Tip: Don’t have scale? Find yourself a postage scale or a small kitchen scale (for baking).
Tip: What if your solution has a different concentration? Either do the math (explained later) to calculate a new ratio or else dilute your acid to ~33%.
Add the two reagents gradually because they will release energy. They’ll bubble and fizz and heat up. They could bubble over your container if you’re not careful.
Let the reaction between muriatic acid and strontium carbonate run it’s course (may require some stirring). Then let the fluid evaporate. What you’re left with is strontium chloride.
Tip: If you err on the side of too much HCl, it should be okay. It should evaporate. If you err on the side of too much strontium carbonate, it will be safe, but you’ll end up with some carbonate impurity in your chloride. This should not impair your flame colour appreciably.

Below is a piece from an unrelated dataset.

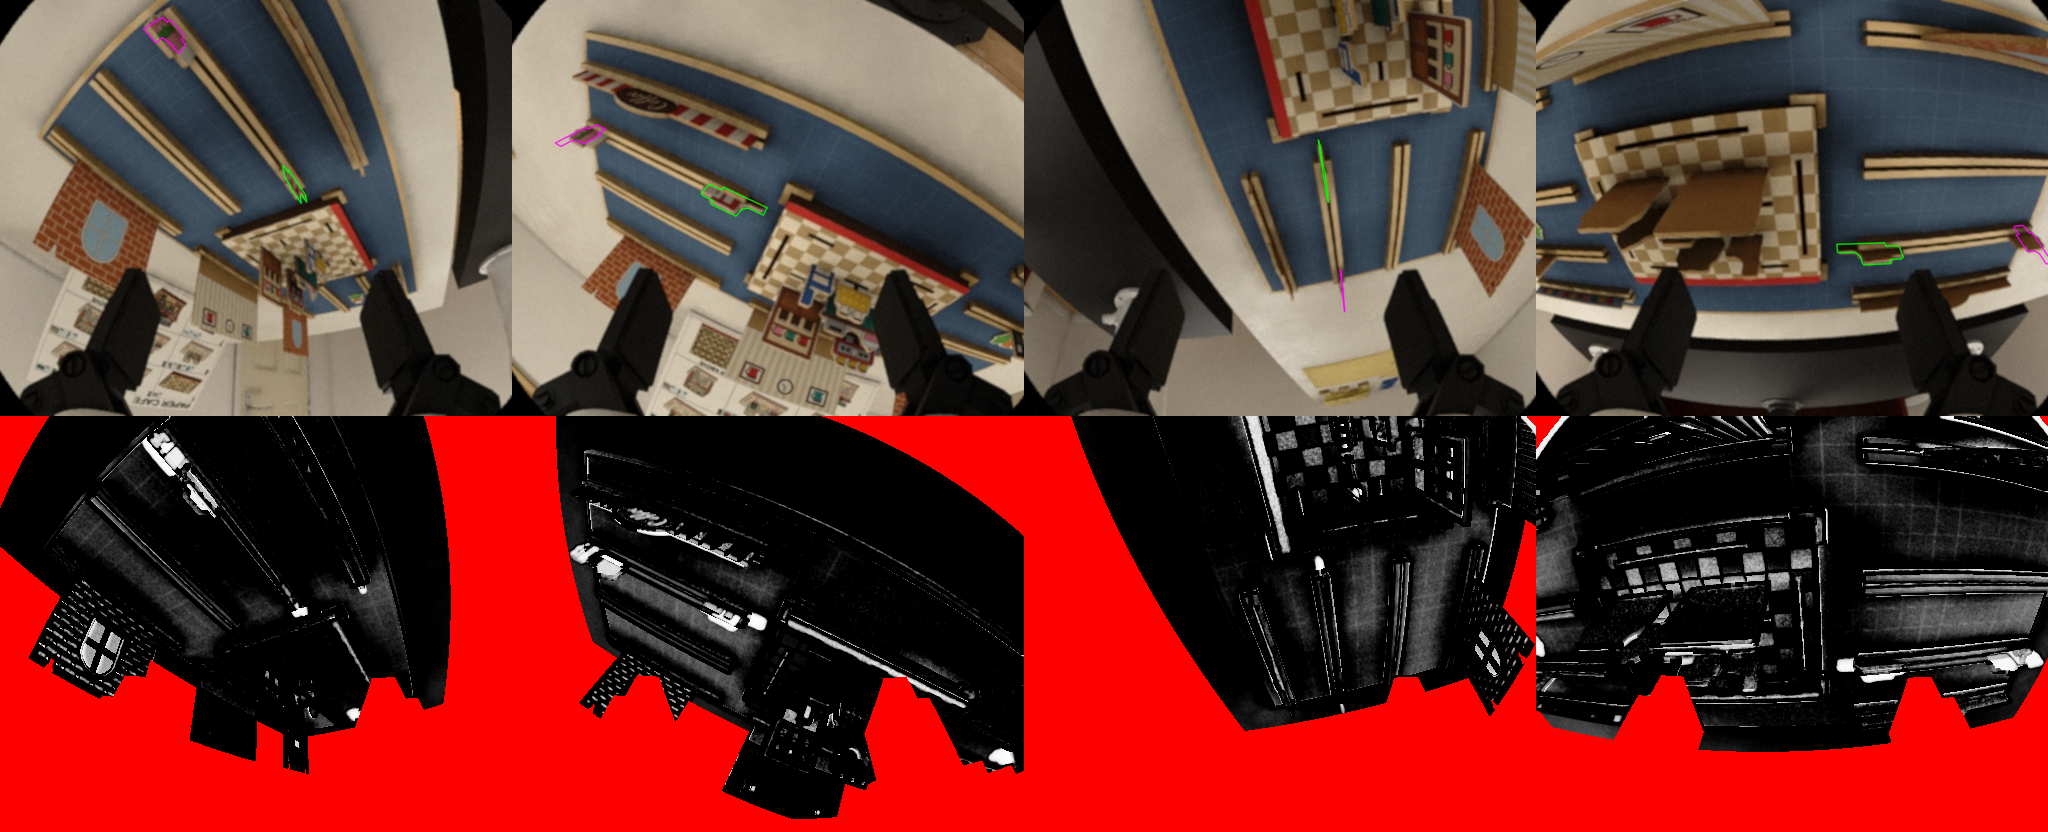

To get the flame, you might dissolve your strontium chloride in enough methanol so that there are no sediments. Then light the methanol on fire.
The science behind it
Yes, strontium carbonate is preferred for pyrotechnics, but as tressure points out in this chemistry thread, it won’t yield a red flame in methanol. (I expect it requires much greater heat, such as fireworks can produce.) His advice, like mine, is to convert it to the chloride.
First thing to know: muriatic acid is hydrochloric acid (HCl), so the reaction we aim to produce is as follows.
SrCO3 + 2HCl -> SrCl2 + H2O + CO2
The formula says that we need twice as many HCl molecules (molecular weight: 36.46 g/mol) as SrCO3 (molecular weight: 147.63 g/mol). By weight, then we need twice as much SrCO3 as solid HCl (the exact opposite of the molarity ratio: 147.63 / (36.46 * 2) = 2.02).
As mentioned above, however, you’ll probably buy HCl in a stock solution, rather than measuring out a solid and diluting it yourself. I had a 31.45% solution by weight on hand. Water weighs half as much as the acid solute:
H2O molecular weight = 18.02 g/mol
HCl molecular weight = 36.46 g/mol
So in a mix that’s close to 33%, half the molecules are HCl, and half are H2O. That being the case, 10 g of the acid solution has 5 g of HCl and can be mixed with 10 g of SrCO3. I.e. you can mix equal parts by weight of the HCl solution and SrCO3.
Matt went so far as to calculate the enthalpies (the energy required or released) for this reaction and posted them on the Psandboxi at the Pedestrian site (29 Oct 2011). He was right, of course: it was slightly exothermic.
Yes, I spelled ‘Psandbox’ correctly. That’s how it was spelled by whoever set it up (must have been Matt or Jonathan).